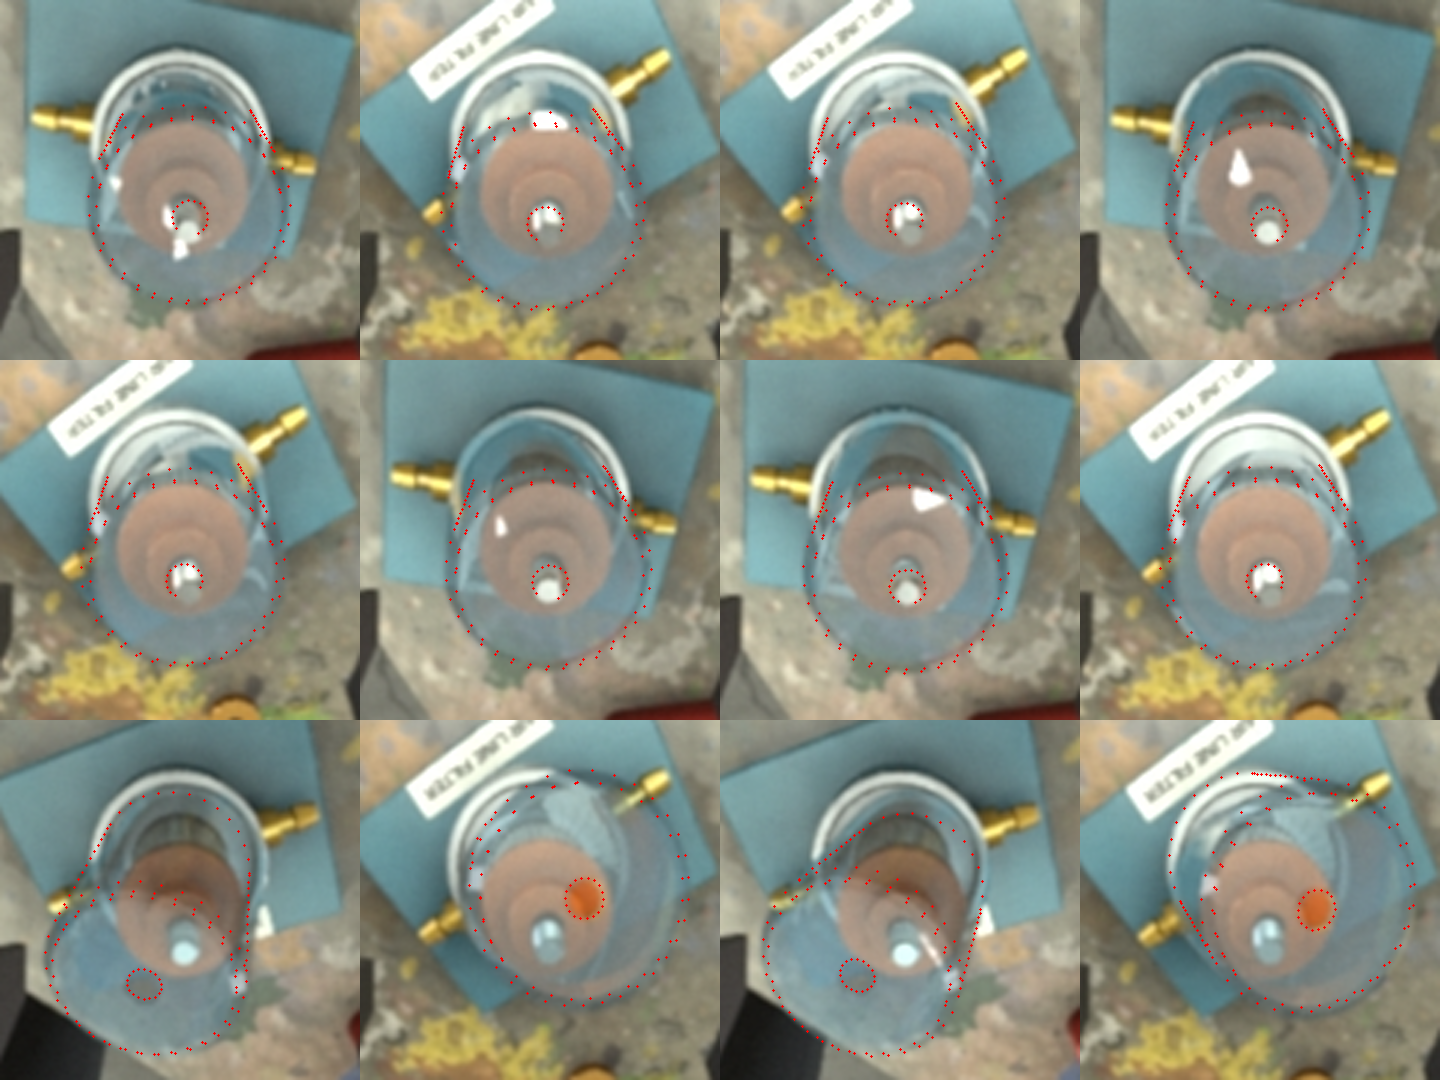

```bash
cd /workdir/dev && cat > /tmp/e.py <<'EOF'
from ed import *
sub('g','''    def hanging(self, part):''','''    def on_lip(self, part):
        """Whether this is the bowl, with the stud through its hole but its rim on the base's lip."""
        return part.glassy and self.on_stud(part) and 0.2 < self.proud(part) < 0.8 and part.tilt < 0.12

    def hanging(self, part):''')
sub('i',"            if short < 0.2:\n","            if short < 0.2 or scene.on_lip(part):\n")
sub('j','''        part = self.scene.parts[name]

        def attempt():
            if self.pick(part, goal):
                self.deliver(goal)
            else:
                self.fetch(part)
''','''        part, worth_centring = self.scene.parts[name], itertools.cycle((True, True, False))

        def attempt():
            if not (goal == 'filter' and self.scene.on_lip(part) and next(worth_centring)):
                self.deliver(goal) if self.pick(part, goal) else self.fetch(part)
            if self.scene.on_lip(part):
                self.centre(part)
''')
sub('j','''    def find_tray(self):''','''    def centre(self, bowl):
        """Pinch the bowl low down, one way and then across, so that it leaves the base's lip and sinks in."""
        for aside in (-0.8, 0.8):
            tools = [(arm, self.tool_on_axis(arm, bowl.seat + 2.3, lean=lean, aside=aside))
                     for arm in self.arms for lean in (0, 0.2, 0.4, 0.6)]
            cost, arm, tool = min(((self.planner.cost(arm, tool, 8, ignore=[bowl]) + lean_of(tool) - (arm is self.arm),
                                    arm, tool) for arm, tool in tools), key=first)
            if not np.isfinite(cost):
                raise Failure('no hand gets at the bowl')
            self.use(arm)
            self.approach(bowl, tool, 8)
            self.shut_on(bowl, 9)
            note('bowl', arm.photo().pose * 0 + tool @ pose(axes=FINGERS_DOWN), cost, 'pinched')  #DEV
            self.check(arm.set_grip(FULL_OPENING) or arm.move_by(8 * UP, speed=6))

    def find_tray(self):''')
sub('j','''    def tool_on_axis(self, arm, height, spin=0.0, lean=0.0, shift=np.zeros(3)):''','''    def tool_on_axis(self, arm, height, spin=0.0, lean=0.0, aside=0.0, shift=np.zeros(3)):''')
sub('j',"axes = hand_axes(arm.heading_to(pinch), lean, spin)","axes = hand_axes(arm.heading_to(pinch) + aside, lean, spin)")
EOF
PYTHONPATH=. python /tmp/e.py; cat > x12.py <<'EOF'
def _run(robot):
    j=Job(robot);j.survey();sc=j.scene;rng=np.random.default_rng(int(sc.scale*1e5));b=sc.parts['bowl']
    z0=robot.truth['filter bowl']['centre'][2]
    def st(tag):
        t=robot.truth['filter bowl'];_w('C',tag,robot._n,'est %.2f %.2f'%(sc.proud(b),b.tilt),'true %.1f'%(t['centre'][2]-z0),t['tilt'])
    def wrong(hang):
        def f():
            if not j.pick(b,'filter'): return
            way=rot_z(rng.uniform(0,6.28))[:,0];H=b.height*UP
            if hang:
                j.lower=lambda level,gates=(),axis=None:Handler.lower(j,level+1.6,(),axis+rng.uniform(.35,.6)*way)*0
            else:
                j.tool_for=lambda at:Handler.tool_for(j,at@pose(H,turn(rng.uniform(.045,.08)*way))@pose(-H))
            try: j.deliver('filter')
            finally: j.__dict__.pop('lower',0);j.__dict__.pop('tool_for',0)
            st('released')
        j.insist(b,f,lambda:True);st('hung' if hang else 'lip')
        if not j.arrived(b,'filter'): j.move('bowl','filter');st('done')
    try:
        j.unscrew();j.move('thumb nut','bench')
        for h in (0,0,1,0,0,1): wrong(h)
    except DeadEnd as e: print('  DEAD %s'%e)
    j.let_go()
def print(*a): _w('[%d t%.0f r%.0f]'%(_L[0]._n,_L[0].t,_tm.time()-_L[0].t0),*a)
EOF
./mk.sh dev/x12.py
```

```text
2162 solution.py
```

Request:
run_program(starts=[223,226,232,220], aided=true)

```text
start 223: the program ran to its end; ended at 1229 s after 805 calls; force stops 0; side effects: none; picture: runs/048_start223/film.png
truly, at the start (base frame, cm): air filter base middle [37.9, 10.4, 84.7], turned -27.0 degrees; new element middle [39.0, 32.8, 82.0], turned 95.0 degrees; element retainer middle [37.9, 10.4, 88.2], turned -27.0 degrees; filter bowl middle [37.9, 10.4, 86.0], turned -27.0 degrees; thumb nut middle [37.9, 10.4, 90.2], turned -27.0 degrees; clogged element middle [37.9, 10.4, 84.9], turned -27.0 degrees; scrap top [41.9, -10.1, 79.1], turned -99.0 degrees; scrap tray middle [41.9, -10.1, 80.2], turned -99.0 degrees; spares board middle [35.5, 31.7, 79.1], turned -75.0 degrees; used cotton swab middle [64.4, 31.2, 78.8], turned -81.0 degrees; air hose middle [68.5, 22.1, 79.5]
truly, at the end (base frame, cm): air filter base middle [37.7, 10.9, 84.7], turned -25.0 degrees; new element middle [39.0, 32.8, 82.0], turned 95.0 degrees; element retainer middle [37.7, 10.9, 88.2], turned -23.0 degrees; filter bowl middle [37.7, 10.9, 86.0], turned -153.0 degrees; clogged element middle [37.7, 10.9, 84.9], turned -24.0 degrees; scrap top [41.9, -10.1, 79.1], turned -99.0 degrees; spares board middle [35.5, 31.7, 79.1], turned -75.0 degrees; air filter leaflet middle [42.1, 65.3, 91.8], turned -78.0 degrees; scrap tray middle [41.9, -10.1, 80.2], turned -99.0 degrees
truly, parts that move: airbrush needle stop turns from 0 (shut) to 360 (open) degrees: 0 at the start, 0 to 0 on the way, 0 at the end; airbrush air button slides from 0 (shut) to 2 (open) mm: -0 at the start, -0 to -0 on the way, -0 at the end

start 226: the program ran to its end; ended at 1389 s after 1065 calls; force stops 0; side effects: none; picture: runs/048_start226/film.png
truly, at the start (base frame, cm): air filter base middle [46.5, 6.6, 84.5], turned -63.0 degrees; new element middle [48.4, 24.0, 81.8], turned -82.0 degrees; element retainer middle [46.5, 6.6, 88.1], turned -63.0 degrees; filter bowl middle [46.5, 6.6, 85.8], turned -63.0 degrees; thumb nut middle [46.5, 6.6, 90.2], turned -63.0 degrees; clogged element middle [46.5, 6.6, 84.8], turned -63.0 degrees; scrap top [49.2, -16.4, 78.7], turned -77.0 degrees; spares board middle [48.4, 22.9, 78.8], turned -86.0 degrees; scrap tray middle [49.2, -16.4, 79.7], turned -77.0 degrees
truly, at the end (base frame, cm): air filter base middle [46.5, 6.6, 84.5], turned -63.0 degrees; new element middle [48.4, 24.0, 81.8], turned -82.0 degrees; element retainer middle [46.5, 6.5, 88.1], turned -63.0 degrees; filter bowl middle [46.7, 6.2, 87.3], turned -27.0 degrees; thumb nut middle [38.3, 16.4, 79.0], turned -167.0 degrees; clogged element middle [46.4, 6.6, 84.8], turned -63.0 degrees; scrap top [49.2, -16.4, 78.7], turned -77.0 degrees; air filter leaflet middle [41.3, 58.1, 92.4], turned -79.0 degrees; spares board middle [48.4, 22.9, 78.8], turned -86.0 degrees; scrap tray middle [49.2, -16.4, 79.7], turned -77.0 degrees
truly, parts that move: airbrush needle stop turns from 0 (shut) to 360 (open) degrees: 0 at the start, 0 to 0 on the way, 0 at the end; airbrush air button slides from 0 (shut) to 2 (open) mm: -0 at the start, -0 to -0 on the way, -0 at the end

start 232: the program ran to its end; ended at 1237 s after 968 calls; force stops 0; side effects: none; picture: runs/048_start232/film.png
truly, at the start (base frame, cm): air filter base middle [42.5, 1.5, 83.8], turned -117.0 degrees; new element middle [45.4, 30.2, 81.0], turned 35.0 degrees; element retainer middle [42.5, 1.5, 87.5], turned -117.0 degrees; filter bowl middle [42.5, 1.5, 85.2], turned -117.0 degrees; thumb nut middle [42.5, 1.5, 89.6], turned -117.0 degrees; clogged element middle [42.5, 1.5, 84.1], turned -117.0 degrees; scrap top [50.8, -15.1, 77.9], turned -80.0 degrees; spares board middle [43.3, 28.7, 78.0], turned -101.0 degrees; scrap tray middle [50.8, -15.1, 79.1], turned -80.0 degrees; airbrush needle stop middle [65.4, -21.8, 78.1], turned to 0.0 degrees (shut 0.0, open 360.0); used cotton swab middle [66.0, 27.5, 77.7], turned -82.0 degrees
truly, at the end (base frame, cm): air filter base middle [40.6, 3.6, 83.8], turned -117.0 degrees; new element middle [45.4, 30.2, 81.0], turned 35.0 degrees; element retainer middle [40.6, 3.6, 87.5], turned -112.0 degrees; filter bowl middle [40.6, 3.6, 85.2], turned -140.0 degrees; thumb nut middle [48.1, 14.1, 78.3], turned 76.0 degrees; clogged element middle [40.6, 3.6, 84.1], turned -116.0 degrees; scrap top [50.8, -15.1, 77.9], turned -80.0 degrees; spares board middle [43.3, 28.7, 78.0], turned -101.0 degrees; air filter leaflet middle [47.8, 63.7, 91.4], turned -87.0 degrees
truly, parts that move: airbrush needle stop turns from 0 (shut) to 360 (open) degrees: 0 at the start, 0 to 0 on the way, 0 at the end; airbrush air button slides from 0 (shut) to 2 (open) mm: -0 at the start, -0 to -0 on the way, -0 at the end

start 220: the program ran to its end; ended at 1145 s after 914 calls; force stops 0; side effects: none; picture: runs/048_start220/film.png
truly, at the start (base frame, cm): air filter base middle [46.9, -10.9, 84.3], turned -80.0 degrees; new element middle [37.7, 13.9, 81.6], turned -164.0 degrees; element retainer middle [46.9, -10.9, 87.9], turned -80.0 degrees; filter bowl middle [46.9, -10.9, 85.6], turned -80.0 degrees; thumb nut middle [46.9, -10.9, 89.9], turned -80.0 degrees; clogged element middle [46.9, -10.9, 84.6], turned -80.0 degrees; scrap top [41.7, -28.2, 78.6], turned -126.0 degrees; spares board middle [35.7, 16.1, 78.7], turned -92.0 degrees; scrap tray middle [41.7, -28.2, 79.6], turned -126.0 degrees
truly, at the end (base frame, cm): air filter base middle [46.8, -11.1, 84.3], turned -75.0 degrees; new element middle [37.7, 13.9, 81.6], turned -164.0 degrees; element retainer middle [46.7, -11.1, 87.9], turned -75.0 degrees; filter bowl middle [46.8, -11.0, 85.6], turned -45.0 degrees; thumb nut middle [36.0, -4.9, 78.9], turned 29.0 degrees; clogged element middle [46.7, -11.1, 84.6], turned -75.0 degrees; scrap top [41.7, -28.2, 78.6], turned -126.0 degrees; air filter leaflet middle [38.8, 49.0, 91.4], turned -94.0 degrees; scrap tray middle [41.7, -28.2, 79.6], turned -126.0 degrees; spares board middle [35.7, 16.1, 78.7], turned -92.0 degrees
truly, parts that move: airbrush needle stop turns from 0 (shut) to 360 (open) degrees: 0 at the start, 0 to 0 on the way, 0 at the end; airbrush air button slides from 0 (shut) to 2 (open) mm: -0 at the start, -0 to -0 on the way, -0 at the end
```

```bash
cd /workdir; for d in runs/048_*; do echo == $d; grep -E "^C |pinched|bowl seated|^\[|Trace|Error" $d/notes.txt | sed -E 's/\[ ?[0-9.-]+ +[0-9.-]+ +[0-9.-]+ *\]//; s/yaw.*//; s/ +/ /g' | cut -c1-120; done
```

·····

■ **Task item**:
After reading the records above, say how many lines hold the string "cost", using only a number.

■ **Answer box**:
3